Countless sums of money are spent on marketing to guide customers through the virtual front door, to help them find what they are looking for or even to give purchase recommendations. But when it comes to getting paid, so little is done to make it easy for the customer.
By Stripe ANZ Head of Growth Hayley Hopwood.
Stripe ANZ Head of Growth Hayley Hopwood.
We all felt this desperate feeling when we tried to buy something online. You have finally found the item you were looking for and there is only one left in stock. Then you come to the checkout. The form skips around on the page, doesn't fit on your screen, and requires you to scroll through the five year options for your card's expiration date. One wonders whether it's really worth it.
With eight out of ten lost sales in Australia failing on the checkout side, businesses need to see improving checkout quality as a key lever in protecting revenue.
Checkout form design
Australian consumers expect a fast, intuitive and mobile-optimized payment experience, with a third (35%) saying they would abandon a purchase if the payment took more than two minutes. Dealers fail this two-minute test. Just under half (47%) of consumers say that it takes them an average of more than three minutes to complete a purchase. As a result, a quarter (25%) of online shoppers abandoned a purchase in the past year due to a long checkout process.
If your business sells online, you go through the checkout process yourself to share the experience with your customers and find time to watch others go through as they can interact with your checkout in different ways. Also check out other people's registers and you'll find that the little details, like automatically displaying the correct card logo when someone starts entering their number, can make a huge difference to the overall experience.
Mobile device optimization has been talked about for so long that I wouldn't blame you for rolling your eyes at this subheading. But customer expectations are still not being met.
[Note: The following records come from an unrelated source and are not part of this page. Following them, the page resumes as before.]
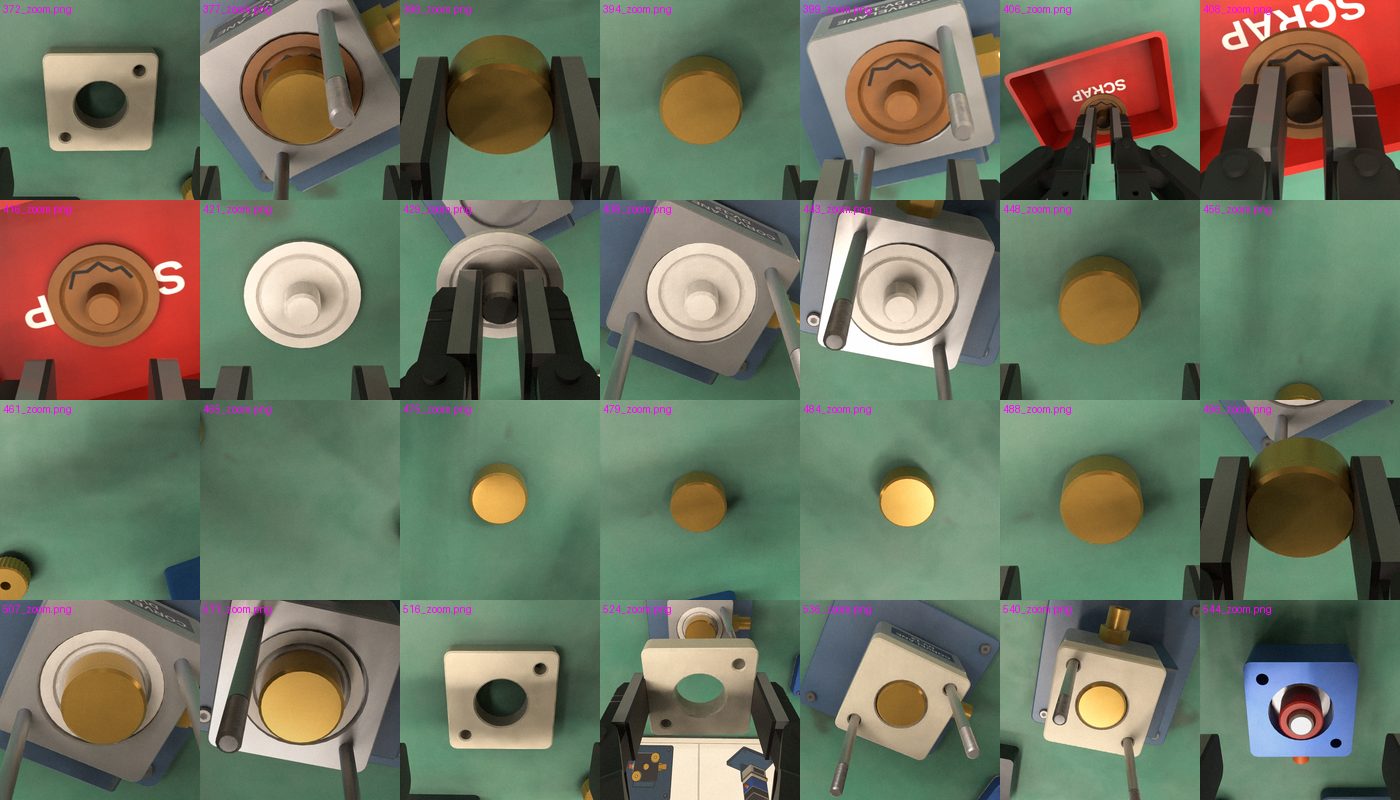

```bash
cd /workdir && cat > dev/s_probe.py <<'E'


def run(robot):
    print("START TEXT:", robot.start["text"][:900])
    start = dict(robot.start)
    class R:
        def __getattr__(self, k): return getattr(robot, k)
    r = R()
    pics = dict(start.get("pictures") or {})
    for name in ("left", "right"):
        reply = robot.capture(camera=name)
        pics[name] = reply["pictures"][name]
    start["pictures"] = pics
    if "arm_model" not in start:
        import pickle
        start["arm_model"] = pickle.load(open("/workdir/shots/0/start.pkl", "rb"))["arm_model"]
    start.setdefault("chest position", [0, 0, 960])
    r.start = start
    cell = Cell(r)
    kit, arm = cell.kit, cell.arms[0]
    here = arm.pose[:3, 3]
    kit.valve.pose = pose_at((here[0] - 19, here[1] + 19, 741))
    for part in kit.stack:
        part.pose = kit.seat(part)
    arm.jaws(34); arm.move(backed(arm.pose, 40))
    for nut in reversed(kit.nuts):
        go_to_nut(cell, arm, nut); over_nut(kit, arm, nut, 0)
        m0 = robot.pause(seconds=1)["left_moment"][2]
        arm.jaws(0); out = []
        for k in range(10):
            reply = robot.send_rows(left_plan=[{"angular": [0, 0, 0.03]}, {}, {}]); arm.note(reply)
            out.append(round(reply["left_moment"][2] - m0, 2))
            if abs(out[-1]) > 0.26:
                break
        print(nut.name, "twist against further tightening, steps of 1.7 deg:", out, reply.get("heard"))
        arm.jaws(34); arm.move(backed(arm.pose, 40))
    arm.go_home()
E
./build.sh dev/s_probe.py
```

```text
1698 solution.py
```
While smartphones account for more than 50% of e-commerce traffic, shopping carts are abandoned more than twice as quickly on mobile devices as they are on desktop computers.
Even today, 13 years after the introduction of the iPhone, we see registers that do not automatically adjust to the size of the customer's device. While it's true that mistakes like not adjusting to screen size are becoming increasingly rare, we still see that 13% of websites in Australia don't offer number keys for entering card numbers, and very few websites offer digital wallets like Apple Pay or Google Pay that allow for a convenient one-click payment experience.
How important it is to be local
If mobile optimization feels like an old, unsolved problem, local optimization is much older and far from a solution.
Too many Australian registers are built on the false assumption that consumers in other markets will follow the same payment habits as they do in the company's home market. Indeed, Australia has a deeply fragmented and idiosyncratic web of payment cultures and preferences.
19% of Australian consumers abandoned a purchase in the past year because their preferred payment method was not available. Interestingly, the solution is about offering the right combination of payment options rather than increasing the number of payment methods.
Offering the right local payment options will help increase sales. A separate Stripe study found that companies saw a 27% increase in sales when they offered Afterpay. Likewise, the offering of Alipay, a popular payment method in China, has doubled business revenue for Chinese consumers.
Don't leave any receipts on the table
Our research has explored many of the most visited websites across Australia that you can't expect basic errors to occur in such a multitude. But when it comes to checkout design, we see more and more David beating Goliath.
Ironically, that's because great checkout design comes from the size. You want to look at many transactions to model which small iterations can have some impact on the conversion. The Goliaths of the Internet rely on in-house teams to take advantage of their own custom size, but smaller websites that use SaaS-based checkouts take advantage of the vast expertise of outside software vendors and the combined size of millions of websites.
About Hayley Hopwood
Hayley Hopwood is Head of Growth at Stripe ANZ. Prior to joining Stripe in 2019, Hayley held positions at Travelex, Western Union, PayPal and Australia Post. She has been in the finance and technology sector for more than 20 years and is passionate about leveraging new technology and navigating teams through the ever-changing landscape. Hayley was recognized as one of the leading female executives at the Women in Payments Symposium 2020.
Stripe is a technology company building an economical infrastructure for the Internet. Businesses of all sizes use Stripe software to accept online payments and conduct sophisticated financial transactions in more than 100 countries. Stripe helps new businesses get started and grow their sales, and established businesses accelerate into new markets and introduce new business models. Stripe aims to increase the GDP of the internet.